– Правильно, – соглашается Панкратов, неспроста же я это повесил. – И он кивает на прикреплённый над дверью в другую комнату лист бумаги со словами: «Два человеческих стремления – к знанию и могуществу поистине совпадают в одном и том же. Ф.Бэкон».

Поужинав, Панкратов расправляет постель и ложится спать.

– А когда ты последний раз Таню видел? – спрашивает мать через открытую дверь. – И где она учится?

– Перед новым годом, – отвечает Панкратов. – А учится она на первом курсе университета.

– И о чём вы договорились?

– Ни о чём. Я встретился с ней, хотел пригласить куда-нибудь, а она даже разговаривать со мной не стала, побрезговала. Конечно, кто я по сравнению с ней, – помолчав немного, говорит Панкратов. – Бывший ремесленник, пэтэушник. Она наверняка вообразила себе, что я так и останусь простым работягой.

– Странно, – произносит мать. – А что, хорошим рабочим быть позорно, что ли?

– Для неё позорно, – объясняет Панкратов. – А как же иначе. Отец у неё большой начальник, машина служебная. А мамаша вообще, похоже, никогда и нигде не работала.

– Всё одно, непонятно. Вы ведь так дружили в школе. Ты её всегда домой провожал, от хулиганов защищал.
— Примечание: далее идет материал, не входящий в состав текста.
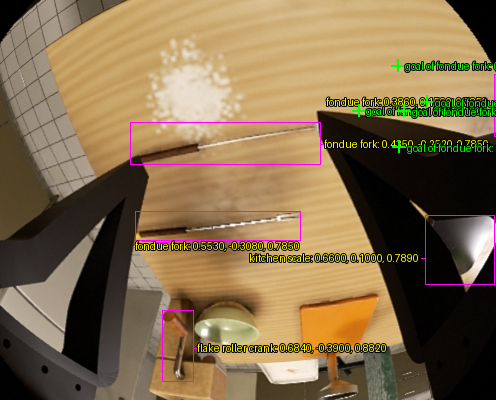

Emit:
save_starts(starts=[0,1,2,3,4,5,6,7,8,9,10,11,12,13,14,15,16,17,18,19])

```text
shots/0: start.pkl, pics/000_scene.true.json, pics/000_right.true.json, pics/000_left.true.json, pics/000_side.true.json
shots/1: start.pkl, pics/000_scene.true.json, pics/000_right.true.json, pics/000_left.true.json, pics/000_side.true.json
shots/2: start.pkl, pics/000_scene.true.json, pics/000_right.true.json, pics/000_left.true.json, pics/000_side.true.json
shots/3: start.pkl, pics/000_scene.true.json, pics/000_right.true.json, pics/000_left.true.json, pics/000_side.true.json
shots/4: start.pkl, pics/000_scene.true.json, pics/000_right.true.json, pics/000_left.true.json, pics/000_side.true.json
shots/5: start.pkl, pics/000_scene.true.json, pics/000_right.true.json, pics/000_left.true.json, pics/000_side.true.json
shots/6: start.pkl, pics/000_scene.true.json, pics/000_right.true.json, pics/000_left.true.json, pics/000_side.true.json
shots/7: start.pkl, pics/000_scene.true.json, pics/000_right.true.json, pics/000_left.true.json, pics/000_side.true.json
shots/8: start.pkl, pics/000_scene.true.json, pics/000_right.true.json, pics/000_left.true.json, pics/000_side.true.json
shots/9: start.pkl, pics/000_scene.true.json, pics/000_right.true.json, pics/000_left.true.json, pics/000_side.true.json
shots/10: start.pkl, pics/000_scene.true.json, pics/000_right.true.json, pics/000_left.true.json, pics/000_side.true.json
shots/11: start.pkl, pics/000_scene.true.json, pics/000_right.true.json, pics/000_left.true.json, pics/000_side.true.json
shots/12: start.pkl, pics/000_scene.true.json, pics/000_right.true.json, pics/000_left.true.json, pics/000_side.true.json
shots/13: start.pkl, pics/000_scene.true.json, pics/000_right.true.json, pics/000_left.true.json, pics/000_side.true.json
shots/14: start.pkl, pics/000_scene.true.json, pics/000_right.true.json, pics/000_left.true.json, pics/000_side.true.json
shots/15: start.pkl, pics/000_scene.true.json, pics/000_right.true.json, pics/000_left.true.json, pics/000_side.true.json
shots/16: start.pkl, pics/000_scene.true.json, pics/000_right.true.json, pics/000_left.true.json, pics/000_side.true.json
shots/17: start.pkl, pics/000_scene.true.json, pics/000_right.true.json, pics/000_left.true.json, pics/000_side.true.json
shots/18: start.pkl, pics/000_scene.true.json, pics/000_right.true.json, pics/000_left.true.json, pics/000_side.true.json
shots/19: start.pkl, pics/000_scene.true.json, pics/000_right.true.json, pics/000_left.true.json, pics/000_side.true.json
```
– То школа, а это жизнь, – говорит Панкратов. – Теперь у неё другие защитники, очкарики какие-нибудь прыщавые, которых я одним плевком зашибу.

Слышно, как мать вздыхает и снова спрашивает:

– А она всё такая же красивая?

– Даже слишком, – засыпая, тихо бормочет Панкратов. – Всё равно никуда она не денется, от меня не уйдёшь, всему своё время.
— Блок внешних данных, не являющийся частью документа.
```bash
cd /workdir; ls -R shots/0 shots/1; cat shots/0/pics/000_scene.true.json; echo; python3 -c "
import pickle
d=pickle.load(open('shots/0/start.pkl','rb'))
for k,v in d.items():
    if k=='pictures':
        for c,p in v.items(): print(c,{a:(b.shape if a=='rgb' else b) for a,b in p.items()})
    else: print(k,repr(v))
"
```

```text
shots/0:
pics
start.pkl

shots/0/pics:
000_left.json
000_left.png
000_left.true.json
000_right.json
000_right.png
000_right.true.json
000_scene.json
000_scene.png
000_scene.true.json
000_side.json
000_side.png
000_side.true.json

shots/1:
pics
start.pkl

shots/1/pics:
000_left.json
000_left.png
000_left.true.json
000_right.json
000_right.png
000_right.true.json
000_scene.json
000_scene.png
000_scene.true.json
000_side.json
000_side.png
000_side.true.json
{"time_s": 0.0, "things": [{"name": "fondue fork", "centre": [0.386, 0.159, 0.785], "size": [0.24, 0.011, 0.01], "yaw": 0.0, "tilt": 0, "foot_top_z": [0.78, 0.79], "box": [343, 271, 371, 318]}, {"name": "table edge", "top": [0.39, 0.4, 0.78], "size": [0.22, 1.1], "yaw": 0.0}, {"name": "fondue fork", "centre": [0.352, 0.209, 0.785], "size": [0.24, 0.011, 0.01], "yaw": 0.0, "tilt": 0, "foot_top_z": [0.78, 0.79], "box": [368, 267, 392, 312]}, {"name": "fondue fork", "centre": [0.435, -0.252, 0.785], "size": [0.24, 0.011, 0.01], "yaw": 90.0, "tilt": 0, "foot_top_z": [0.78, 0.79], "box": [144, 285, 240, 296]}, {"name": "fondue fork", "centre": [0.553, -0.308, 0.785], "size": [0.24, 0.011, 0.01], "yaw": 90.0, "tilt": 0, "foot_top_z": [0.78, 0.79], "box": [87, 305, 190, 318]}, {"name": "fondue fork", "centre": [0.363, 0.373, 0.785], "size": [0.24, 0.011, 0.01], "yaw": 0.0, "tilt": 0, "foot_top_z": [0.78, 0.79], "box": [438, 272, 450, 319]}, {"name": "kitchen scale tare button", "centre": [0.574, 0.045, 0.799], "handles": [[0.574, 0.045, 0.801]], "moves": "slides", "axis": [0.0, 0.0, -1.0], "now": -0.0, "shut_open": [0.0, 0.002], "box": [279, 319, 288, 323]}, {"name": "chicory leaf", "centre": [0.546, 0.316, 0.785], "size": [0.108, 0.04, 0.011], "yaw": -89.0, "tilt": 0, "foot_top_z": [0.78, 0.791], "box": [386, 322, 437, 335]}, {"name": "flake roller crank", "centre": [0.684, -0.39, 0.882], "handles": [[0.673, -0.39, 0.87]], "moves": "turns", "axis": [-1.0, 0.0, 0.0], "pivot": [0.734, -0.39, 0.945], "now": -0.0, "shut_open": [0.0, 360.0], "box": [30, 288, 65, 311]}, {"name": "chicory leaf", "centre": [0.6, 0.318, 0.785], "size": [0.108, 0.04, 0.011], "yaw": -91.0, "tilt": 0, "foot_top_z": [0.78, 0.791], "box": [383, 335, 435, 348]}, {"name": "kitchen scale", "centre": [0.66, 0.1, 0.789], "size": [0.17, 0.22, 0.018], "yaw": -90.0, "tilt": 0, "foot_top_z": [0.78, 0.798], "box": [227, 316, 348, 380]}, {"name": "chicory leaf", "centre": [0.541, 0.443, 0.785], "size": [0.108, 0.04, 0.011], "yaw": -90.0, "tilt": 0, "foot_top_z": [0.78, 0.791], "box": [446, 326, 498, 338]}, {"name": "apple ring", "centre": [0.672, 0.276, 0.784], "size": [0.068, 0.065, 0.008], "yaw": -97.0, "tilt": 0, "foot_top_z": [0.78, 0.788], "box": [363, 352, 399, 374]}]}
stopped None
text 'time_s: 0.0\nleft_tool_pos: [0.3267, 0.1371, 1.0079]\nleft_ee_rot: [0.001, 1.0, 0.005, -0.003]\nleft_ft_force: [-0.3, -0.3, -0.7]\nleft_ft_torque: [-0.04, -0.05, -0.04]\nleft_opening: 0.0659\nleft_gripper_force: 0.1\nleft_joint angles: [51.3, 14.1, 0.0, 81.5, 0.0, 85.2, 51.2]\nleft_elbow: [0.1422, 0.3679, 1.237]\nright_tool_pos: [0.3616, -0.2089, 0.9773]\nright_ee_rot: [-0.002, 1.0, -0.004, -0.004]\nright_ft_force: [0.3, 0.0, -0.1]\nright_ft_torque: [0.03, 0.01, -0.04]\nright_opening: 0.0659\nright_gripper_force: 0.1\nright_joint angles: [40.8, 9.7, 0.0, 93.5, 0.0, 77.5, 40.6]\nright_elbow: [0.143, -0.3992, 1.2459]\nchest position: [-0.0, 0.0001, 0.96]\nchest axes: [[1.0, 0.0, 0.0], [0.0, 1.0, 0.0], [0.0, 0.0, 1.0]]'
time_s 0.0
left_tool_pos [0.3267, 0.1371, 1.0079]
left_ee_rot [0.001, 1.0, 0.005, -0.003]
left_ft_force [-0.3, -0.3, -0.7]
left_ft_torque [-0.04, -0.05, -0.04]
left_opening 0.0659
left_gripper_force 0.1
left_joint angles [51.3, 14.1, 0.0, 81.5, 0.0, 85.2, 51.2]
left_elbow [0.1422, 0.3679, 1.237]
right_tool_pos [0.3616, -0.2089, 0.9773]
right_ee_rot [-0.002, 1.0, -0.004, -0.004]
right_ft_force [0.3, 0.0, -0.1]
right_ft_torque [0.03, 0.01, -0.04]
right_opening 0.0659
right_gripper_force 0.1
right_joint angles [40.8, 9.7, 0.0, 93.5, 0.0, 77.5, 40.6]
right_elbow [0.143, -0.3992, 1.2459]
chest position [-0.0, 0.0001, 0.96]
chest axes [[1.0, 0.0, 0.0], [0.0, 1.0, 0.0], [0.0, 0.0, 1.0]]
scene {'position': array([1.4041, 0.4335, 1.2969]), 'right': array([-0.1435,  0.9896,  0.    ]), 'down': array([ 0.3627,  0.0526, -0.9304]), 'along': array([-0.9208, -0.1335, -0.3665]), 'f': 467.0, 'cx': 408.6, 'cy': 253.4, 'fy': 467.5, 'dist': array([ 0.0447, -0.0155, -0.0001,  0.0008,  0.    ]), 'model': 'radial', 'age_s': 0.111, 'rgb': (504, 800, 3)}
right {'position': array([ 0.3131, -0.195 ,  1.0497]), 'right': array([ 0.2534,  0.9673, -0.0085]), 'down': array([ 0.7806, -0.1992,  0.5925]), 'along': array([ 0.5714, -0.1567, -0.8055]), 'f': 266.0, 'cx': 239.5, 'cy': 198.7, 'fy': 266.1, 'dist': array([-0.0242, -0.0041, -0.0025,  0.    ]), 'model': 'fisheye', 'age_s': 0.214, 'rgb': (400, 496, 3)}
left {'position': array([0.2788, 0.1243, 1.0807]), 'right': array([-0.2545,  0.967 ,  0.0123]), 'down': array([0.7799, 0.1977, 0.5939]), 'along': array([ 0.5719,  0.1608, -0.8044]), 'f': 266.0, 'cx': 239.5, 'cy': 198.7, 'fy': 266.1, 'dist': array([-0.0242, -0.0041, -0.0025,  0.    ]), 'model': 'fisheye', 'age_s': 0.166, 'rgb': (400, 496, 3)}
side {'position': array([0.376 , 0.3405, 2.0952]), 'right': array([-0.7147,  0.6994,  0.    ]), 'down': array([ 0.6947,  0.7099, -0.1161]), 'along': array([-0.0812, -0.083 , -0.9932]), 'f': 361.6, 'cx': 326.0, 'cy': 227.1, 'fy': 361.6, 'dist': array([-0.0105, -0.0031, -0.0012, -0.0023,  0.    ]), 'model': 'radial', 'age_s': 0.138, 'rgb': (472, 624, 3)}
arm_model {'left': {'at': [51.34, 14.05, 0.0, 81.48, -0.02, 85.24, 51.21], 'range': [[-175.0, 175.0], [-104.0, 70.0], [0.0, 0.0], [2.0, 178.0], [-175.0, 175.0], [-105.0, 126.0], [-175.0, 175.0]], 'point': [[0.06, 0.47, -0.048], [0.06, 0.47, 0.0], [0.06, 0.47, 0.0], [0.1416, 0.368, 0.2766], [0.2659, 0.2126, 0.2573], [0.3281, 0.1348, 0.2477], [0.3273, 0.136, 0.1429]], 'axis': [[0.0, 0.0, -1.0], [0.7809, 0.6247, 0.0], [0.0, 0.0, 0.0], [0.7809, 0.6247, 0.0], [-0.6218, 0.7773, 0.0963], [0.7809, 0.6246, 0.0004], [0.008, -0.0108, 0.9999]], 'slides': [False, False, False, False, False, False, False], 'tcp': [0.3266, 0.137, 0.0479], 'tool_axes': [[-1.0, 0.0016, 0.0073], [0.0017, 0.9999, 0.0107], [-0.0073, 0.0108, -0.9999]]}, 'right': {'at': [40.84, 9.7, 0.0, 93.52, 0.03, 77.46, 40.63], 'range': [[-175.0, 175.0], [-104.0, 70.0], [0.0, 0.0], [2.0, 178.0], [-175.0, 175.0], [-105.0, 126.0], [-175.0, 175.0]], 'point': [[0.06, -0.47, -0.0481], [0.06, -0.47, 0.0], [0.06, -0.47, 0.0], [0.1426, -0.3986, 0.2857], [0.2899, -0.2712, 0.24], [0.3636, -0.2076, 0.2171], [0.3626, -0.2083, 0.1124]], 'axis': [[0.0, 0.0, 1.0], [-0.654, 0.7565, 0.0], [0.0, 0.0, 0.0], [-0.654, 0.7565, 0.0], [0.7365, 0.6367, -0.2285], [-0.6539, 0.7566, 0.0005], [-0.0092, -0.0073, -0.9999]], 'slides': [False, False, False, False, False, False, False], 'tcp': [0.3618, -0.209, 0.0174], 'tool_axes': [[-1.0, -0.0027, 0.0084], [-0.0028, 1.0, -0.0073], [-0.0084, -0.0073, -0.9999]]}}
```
– И не держи ты руки за спиной, когда идёшь по улице, – вдруг, помолчав минуту, сердито произносит мать. – Ты же не под конвоем. Сколько раз тебе говорить надо.


Солнечный майский день. Тот же сарай за домом Панкратова, та же голубятня, от захвата с сеткой на ней осталось несколько сломанных реек. Панкратов возле сарая отрабатывает приёмы рукопашного боя. Бьёт, чаще ногами, по висящему на стене старому матрасу, на котором начерчена фигура человека. Боевая стойка, удары и имитация ударов у Панкратова совсем не похожи на элементы спортивных единоборств. То, что и как он делает, больше похоже на драку, в которой с его стороны – расчётливая демонстрация агрессии и жестокости. Видно, как Панкратов сосредоточенно настраивается на схватку и с какой-то буйной остервенелостью нападает на воображаемого противника. С очень низкой стойки он бьёт нарисованного человека по туловищу, в горло – кулаком, ладонью, сжатыми и растопыренными пальцами, пинает его по ногам, в пах, в живот, хватает противника как бы за плечи и резко в прыжке бьёт головой. В разной последовательности и в ошеломляющем темпе всё это действо повторяется несколько раз и заканчивается тем, что Панкратов срывает матрас со стены, перебрасывает через себя, высоко подпрыгивает и втаптывает его в землю.


Панкратов за своим письменным столом, закрывает и откладывает в сторону учебник истории СССР. Тут же ещё другие учебники, тетради. Панкратов встаёт из-за стола, выходит из комнаты, надевает кеды.

– На тренировку? – спрашивает мать.

– Как всегда, – говорит Панкратов. – Сегодня же суббота.

– А когда выпускные экзамены начинаются?

– На следующей неделе, – отвечает Панкратов и уходит.


Тёплый, светлый вечер. Старый, заросший, неухоженный сквер. На скамейке человек пять разновозрастных мужиков, не обращая внимания на прохожих, распивают спиртное, громко сквернословят, швыряют мусор в кусты.

– Привет, бичи позорные! – подойдя к пьяной компании, задиристо восклицает Панкратов. – Быстренько всё убрали за собой и сами убрались отсюда.

Самый здоровый из мужиков первым поддаётся на провокацию.